God Raises Up Leaders

The first judge God raised up was Moses. Exodus 18:13 says, “Moses sat to judge the people, and the people stood around Moses from morning till evening.” Serving as the only judge, Moses was overwhelmed at the workload, and people could not get justice in a timely manner. So, Moses’ father-in-law Jethro says in Exodus 18:19-22: “You shall represent the people before God and bring their cases to God, and you shall warn them about the statutes and the laws and make them know the way in which they must walk and what they must do. Moreover, look for able men from all the people, men who fear God, who are trustworthy and hate a bribe, and place such men over the people as chiefs of thousands, of hundreds, of fifties, and of tens. And let them judge the people at all times. Every great matter they shall bring to you, but any small matter they shall decide themselves.”

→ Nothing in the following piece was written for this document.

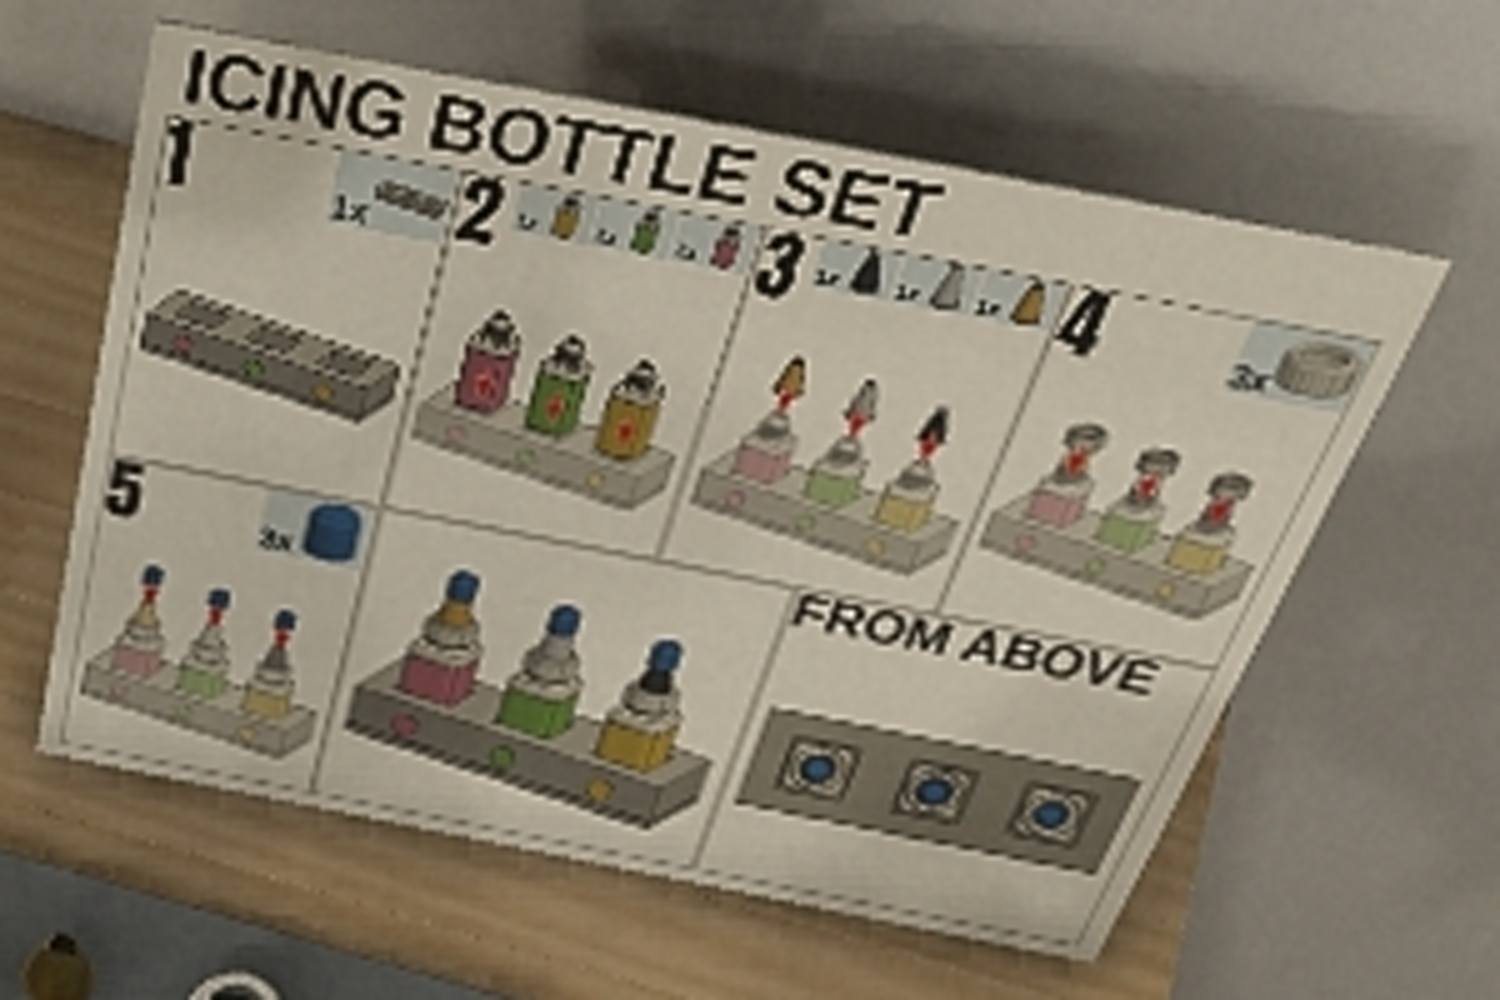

Moses delegated his workload so that he could elevate to a higher level of leadership. Exodus 18:24-26 says, “So Moses listened to the voice of his father-in- law and did all that he had said. Moses chose able men out of all Israel and made them heads over the people, chiefs of thousands, of hundreds, of fifties, and of tens. And they judged the people at all times. Any hard case they brought to Moses, but any small matter they decided themselves.”

The similarities between the judges Moses and Gideon are many.

  • Both men had ties to the region of Midian, as Moses married a Midianite woman, and it was the Midianites many years later who invaded and destroyed Israel during the days of Gideon.
  • Both men were doing agricultural tasks when God called them into new leadership positions as judges.
  • Jesus Christ appearing as the angel of the Lord appeared to both men in fire.
  • God raised up both men to deliver His people from evil political oppression.
  • God gave signs to both men to help convince them of His divine calling on their life.
  • Both Moses and Gideon felt inadequate for the calling God gave them and asked to be excused from serving in the role of judges.
  • Both men were given orders from God to obey and did so, even though imperfectly.

In the days of both Moses and Gideon, God’s people cried out in desperation for deliverance, and God heard and answered their prayers by raising up leaders called judges.

Judges in the Old Testament were a combination of spiritual, political, legal, and military leadership “raised up” by God to deliver God’s people from their enemies. A Bible dictionary says:

“The judges primarily functioned as military leaders, and it seems that they were supposed to function as spiritual leaders, who at the very least set a positive example. The judges functioned within their own tribes and across tribes.

The stories of the spirit-empowered, yet often very flawed, judges combine to show the faithfulness of Yahweh to an unfaithful people. The temporary and successive leadership of the judges underscores Israel’s dependence on human leadership during this time, which ultimately leads them to declare that they are in need of a king. The difference between a judge and a king was temporary leadership versus long-term leadership: Judges do not seem to have had unilateral power like a monarch, but rather power limited to military (and possibly arbitration) matters, and it does not seem that the successors of judges were meant to be chosen based on blood line.”1

That last point is another clue about how to interpret Judges. Although the book features those who “judged” Israel, only one named figure – God himself, the Judge – is given that title [A substantive participle, used as a noun. Only Yahweh is called a “Judge” by name] (by Jephthah). The point all along is that only God is the real Judge. He is the Judge of Judges, and God judges everyone, and everyone will give an account to Him. This is because authority is derived from God, and those with authority are still under God’s authority.

Take some time and pray for God to raise up Spirit-filled leaders for our country today. 

  1. John D. Barry and Carrie Sinclair Wolcott, “Judge, Role in Israel,” ed. John D. Barry et al., The Lexham Bible Dictionary (Bellingham, WA: Lexham Press, 2016).